Treghues waved off the rest of his answer. “Spare me your innocent and honorable motives. Sir Onsley informed me as to the circumstance. He also gives you a glowing report, so I am aware of your services to the Crown of late. You may be useful to this ship, but all I want to see from you is duty done in a cheerful and efficient manner. Spare us your blood-lust for the foe.”

“Aye aye, sir,” Lewrie parroted himself.

“Admiral Sir George Rodney has taken over from Admiral Byron, thanks be to God, so we should see some action soon. Hood and Rodney together, and we’ll see an end to these French and Spanish combinations. So, you see what is needed. Get below and into your working rig. I allow you to forgo the waistcoat in these climes, but I expect a midshipman to look like a proper officer at all times, no matter how junior you may be. That means a regulation dirk instead of that pretty hanger of yours. And I prefer a cocked hat to the round one. I took you on sufferance—don’t give me reason to regret it.”

Lewrie nodded and left the cabins, emerging on the upper deck. Desperate had no poop but a long quarterdeck over the captain’s cabin. Her first (and only) lieutenant had quarters below the captain with the surgeon, purser, Marine lieutenant and suchlike worthies. The wheel stood over the captain’s cabins on the long quarterdeck, unprotected by binnacle bulwarks. The lower deck was not a gun deck at all, the artillery being sited on the upper deck where the captain lived in solitary splendor. Hands berthed forward on the lower deck, then petty officers, Marines, warrants and midshipmen, and then the officer’s gun room right aft. The orlop and hold were too crammed with supplies to let anyone berth there.

“What a crosspatch he is.” Lewrie sighed. From the way Treghues regarded Rodney, he must be one of his—not a good sign. Rodney was famed for incredibly bad judgement in appointments.

But the cobbing he had received could not dampen his joy to be aboard any sort of ship once more, and Desperate was magnificent. She was 110 feet on the range of the lower deck, a bit over 30 in beam, of 450 tons burthen. Piercing her upper deck bulwarks were eighteen six-pounder cannon, with two of the new eighteen-pounder carronades on her foc’s’l, short guns mounted on swivelling slides that fired bursting shot to no great range—“Smashers”—he was dying to try them out.

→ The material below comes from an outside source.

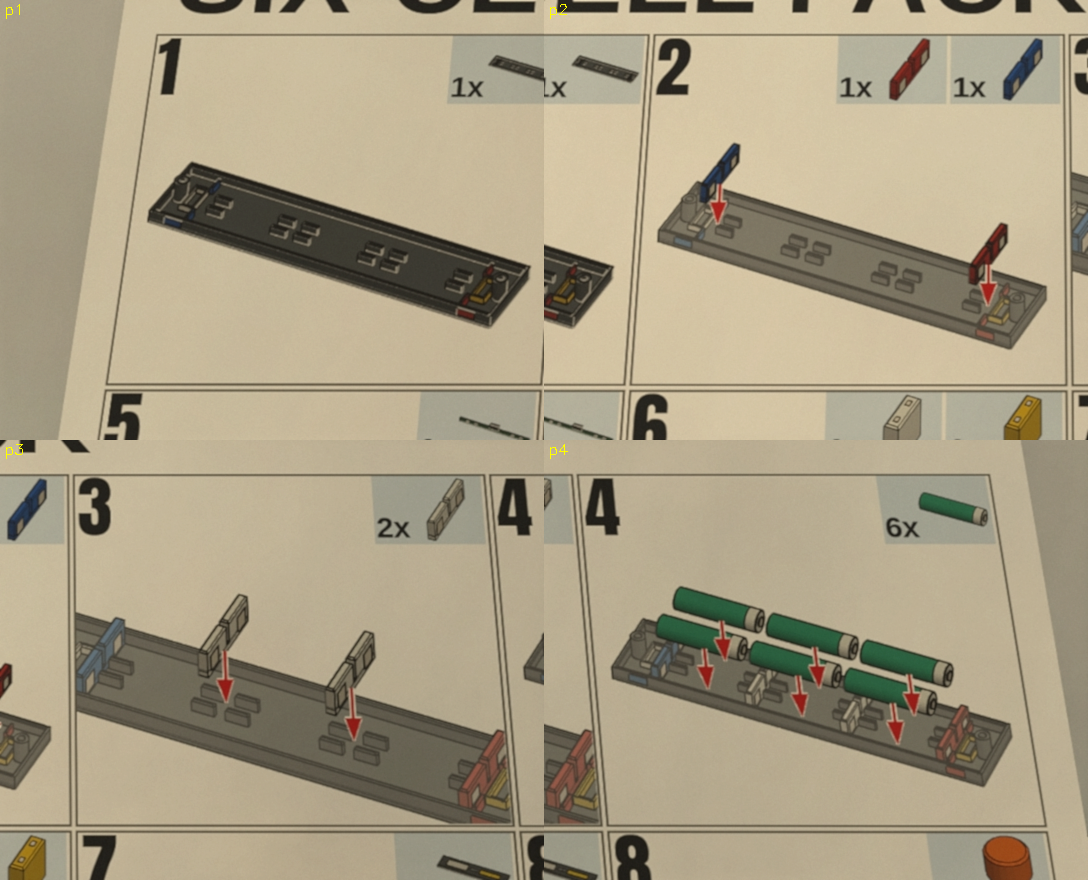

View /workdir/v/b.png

Desperate carried Treghues, a first lieutenant named Railsford, Mr. Monk the sailing master and two mates, one bosun and mate, one warrant gunner, one gunner’s mate and a yeoman of the powder room, a surgeon named Dorne and a mate, five quartergunners, one carpenter and mate, one armorer, one master-at-arms, two quartermasters and mates, a yeoman of the sheets, one coxswain, four carpenter’s crew, one ship’s corporal, a sailmaker and one sailmaker’s assistant, one captain’s clerk, the young purser named Cheatham and his steward, four midshipmen, four young boy fifers and drummers, eighteen boyservants, and fifty-six men rated as either ordinary or able seamen, or landsmen. She also carried Marines; a lieutenant named Peck, one sergeant, one corporal, and thirty private soldiers.